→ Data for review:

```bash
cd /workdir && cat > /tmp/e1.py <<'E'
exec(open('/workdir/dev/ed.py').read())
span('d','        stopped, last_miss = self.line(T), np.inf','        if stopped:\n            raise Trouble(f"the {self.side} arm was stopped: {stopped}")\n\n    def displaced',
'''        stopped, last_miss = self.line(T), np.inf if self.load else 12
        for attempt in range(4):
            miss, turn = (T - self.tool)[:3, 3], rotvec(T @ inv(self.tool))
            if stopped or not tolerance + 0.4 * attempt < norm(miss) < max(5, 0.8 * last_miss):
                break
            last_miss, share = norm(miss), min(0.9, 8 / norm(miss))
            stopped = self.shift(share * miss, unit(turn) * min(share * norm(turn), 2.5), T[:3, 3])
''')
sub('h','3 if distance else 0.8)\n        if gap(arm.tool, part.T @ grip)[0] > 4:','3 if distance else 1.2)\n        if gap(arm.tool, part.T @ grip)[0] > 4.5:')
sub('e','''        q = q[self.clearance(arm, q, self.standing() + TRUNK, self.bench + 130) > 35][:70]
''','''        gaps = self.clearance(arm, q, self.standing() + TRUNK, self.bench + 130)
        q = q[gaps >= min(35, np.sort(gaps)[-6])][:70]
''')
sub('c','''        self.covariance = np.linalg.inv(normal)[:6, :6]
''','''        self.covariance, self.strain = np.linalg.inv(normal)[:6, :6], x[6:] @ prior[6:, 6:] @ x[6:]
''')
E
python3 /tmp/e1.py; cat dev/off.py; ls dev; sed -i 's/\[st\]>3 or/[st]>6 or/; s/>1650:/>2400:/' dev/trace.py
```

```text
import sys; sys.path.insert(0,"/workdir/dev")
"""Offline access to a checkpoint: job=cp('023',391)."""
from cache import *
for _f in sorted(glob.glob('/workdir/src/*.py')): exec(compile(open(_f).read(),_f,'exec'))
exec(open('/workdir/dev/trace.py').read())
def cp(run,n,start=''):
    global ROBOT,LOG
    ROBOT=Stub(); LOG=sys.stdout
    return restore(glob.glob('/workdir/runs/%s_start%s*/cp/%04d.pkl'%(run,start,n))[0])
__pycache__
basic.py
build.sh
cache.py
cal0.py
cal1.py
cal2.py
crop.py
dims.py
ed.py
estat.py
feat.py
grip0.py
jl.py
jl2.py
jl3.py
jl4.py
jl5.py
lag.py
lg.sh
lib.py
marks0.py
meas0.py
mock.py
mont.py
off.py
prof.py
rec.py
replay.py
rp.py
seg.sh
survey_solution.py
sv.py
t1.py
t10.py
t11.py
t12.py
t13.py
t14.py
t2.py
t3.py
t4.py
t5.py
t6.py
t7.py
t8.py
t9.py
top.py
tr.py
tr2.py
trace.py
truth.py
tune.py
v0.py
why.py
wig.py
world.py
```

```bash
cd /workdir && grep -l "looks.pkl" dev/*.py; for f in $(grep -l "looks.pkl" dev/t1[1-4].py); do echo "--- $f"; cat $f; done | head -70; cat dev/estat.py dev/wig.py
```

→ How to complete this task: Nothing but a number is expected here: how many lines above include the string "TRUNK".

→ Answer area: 2